Star Wars has a similar tale to tell, where the old school final trilogy of the Star Wars cycle lumbered past the box office finishing line making a lot of money but taking a creative hammering from both critics and fans, while its leaner, sharper streaming cousin, The Mandalorian, was caped in glory for its emotional power and elegantly simple character notes.

What makes Loki matter more than most new streaming show launches is that unlike its predecessors WandaVision and Falcon and the Winter Soldier, Loki is the first television series in the Marvel franchise to feature one of the A-list comic book characters in the Avengers mythology.

Unhappier days … Loki (Tom Hiddleston, right) with his brother Thor (Chris Hemsworth) in Thor: Ragnarok.Credit:Marvel

To give the series an added complication, Hiddleston’s Loki, the brother of thunder god Thor (Chris Hemsworth), was killed several films ago, in Avengers: Infinity War. It’s hardly a spoiler to reveal that he is effectively resurrected in this series – the clue’s in the title, folks – but we will refrain from revealing the how and, pivotally, the when.

Hiddleston’s performance as Loki has always been defined by its humour as much as its pathos. Both seem to be on display in equal measure in Loki, leaning into space historically occupied by very British genre shows, like Doctor Who and Red Dwarf. This isn’t purely comedy, but there are moments mined for laughs.

What sets it apart, however, is the wolf-in-sheep’s-clothing-like quality that has come to define Marvel’s storytelling. WandaVision was not a superhero story, but rather a twist on the traditional sitcom which turned into a full-blown subcutaneous horror story.

And Loki, spun out of a superhero franchise and steeped in comic book lore, turns quickly into a police buddy comedy, with Wilson’s Mobius playing the street-weary agent partner to Loki, full name Loki Laufeyson. The result – like much of Marvel’s twist-in-the-tale storytelling – is brilliant.

And the last word, predictably, is Loki’s, with this dry observation, that could also be a statement on studios, copyright and the new world of streaming. “You ridiculous bureaucrats will not dictate how my story ends!” he exclaims in court. “It’s not your story, Mr Laufeyson,” replies the judge, dryly. “It never was.“

Loki is streaming on Disney+.

Marvel’s upcoming TV series

Hawkeye
Jeremy Renner returns as Clint Barton/Hawkeye in this series created by Jonathan Igla and set after Avengers: Endgame (2019).

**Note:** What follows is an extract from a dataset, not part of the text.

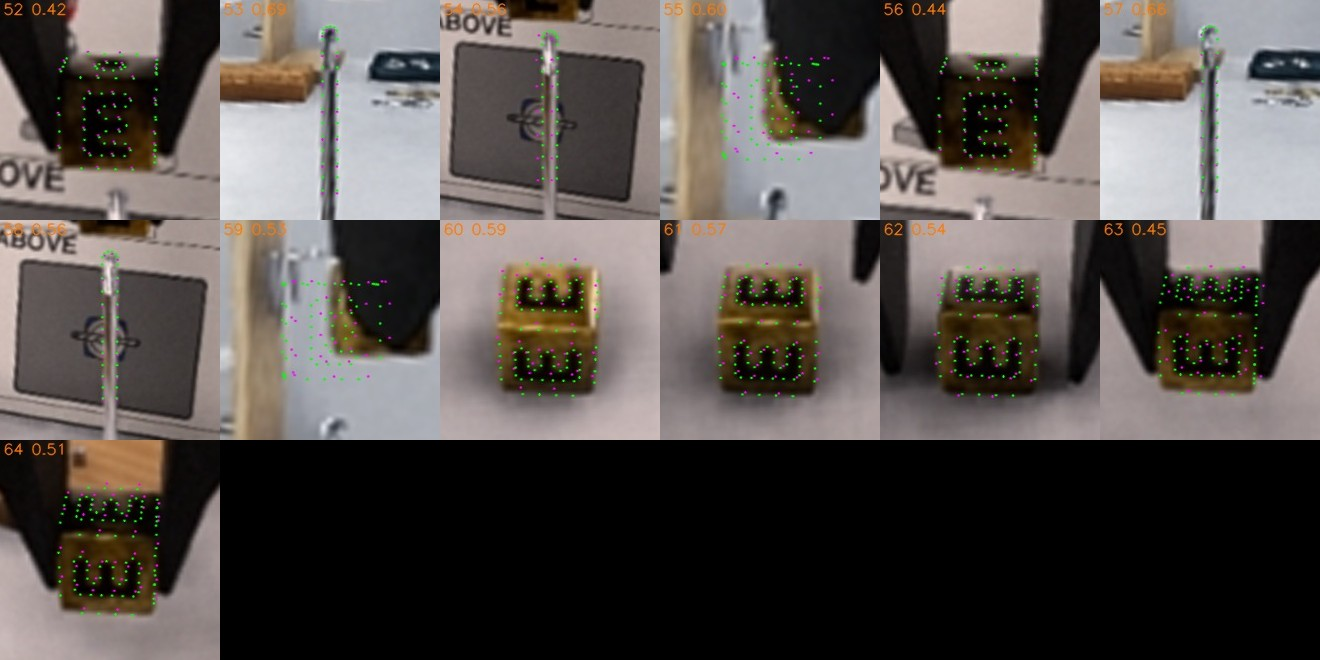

It will air in late 2021.

Ms. Marvel
Iman Vellani stars as Kamala Khan/Ms. Marvel in this series created by Bisha K. Ali and filmed in the US and Thailand. Airs in late 2021.

Moon Knight
Oscar Isaac stars as Marc Spector/Moon Knight in Jeremy Slater’s series. Filming began in April in Budapest. Airs in 2022.

She-Hulk
This series stars Tatiana Maslany as Jennifer Walters, the cousin of Bruce Banner, who gains “hulk”-like powers after a blood transfusion, to become She-Hulk. Filming in Los Angeles. Airs in 2022.

Secret Invasion
Focusing on the Nick Fury (Samuel L. Jackson) character, this series is about a sect of Skrulls who have infiltrated Earth society and will be filmed in the UK later this year. Airs in 2022.

Ironheart
This series is focused on the character of RiRi Williams, alias Ironheart. According to US media, actor Dominique Thorne will play the lead. No airdate has been announced.

Armor Wars
Starring Don Cheadle as James Rhodes/War Machine, this series is about Stark company technology that falls into the wrong hands. No airdate has been announced.

Untitled Wakanda Project
Set in Wakanda, the setting of the Black Panther films, it is said to be focused on Okoye (Danai Gurira), the Dora Milaje. No airdate has been announced.